ENQUÊTE. Face à l'hégémonie du fabricant chinois DJI, la filière française du drone n'a pas abandonné la bataille de l'industrialisation et se consolide pour mieux peser à l'échelle mondiale. D'autant que la guerre en Ukraine demande aux acteurs tricolores une forte montée en cadence de leurs capacités.« Il y a dix ans, on rêvait tous d'être le champion du monde du drone mais aucun de nous en France n'est en mesure de l'être, en tout cas seul », lance Bastien Mancini, CEO de Delair.

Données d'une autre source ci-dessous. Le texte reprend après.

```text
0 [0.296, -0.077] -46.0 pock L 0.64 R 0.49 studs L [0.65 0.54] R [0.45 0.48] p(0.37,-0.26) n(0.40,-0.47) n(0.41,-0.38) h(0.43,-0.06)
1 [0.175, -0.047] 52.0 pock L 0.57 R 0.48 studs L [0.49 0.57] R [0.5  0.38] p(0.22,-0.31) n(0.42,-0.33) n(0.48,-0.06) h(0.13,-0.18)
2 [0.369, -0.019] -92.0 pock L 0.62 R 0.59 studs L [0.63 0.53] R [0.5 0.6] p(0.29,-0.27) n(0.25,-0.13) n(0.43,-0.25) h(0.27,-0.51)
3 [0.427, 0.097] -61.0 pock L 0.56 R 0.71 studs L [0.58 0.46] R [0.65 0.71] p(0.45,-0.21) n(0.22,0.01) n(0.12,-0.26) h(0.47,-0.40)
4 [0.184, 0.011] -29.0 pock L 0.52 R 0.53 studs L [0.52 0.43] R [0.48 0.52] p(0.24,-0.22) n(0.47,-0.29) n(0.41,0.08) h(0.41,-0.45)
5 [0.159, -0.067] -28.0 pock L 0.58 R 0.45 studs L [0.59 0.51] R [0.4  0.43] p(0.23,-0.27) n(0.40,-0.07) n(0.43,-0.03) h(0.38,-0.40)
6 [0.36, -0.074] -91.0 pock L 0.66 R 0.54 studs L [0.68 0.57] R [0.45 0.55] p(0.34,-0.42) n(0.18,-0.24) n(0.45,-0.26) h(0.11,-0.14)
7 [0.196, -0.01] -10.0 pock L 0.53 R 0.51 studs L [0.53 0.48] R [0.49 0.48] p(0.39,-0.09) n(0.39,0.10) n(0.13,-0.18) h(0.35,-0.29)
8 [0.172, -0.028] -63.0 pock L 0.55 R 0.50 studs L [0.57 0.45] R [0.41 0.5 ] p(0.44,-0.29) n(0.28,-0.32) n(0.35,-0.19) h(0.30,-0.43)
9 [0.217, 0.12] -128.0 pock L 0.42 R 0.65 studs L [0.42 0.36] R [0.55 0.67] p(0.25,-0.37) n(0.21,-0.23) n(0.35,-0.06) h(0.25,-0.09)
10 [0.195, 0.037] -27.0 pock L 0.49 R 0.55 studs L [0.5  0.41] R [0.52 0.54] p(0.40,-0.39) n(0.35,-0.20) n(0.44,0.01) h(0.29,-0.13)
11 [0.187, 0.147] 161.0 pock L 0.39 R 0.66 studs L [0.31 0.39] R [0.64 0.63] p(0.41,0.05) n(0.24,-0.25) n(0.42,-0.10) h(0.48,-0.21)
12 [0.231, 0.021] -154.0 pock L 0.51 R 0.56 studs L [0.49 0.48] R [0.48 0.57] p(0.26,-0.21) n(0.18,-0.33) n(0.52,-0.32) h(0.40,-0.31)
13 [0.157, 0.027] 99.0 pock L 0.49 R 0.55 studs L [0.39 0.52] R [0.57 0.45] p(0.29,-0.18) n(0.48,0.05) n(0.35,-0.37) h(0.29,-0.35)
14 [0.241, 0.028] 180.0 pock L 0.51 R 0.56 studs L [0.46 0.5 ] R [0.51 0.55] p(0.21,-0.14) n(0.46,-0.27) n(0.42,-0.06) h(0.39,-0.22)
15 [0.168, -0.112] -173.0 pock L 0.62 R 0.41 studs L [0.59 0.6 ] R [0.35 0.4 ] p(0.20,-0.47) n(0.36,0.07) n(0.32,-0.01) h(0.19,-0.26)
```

La PME toulousaine est pourtant, avec le francilien Parrot (33 M€ de CA en 2023 sur l'activité microdrones) l'une des figures de proue de la filière tricolore avec 30 millions d'euros de chiffre d'affaires et 150 salariés quand beaucoup d'acteurs français s'établissent entre un et cinq millions de CA. Une goutte d'eau face aux leaders mondiaux du secteur à l'instar du fabricant chinois DJI dont le chiffre d'affaires se compte en milliards (le groupe ne communique pas ses revenus mais contrôlerait plus de 70 % des ventes de drones à travers le monde sur un marché à 34 milliards de dollars en 2024), de l'américain Skydio (100 millions de CA) ou du fleuron israélien Elbit.
Ces fabricants disposent d'une force de frappe considérable avec un fort soutien financier des gouvernements chinois et américain tout en s'appuyant sur une importante demande locale. « La Chine adresse déjà son propre marché domestique qui compte 92.000 exploitants professionnels de drones en Chine mais également 1,3 million de télépilotes. Cela donne aux fabricants chinois un effet démultiplicateur incroyable pour se positionner sur le marché mondial », observe Arnaud Rimokh, directeur délégué aux drones chez Aerospace Valley et expert drones auprès de la Commission européenne.
Une filière en pleine consolidation
Face à cette hégémonie, la filière française se structure. Fondée en 2021, l'Adif (association du drone de l'industrie française) regroupe aujourd'hui une trentaine d'acteurs pesant 110 millions d'euros de chiffre d'affaires et un millier d'emplois. « Un fabricant seul ne peut pas lutter directement face à DJI d'autant que les drones chinois sont des produits de qualité. La majorité des acteurs vont se tourner vers des positionnements un peu différents comme par exemple de l'inspection automatisée par drone ou des appareils qui ne sont pas dans le catalogue des fabricants chinois », remarque Antoine Level, président de l'Adif.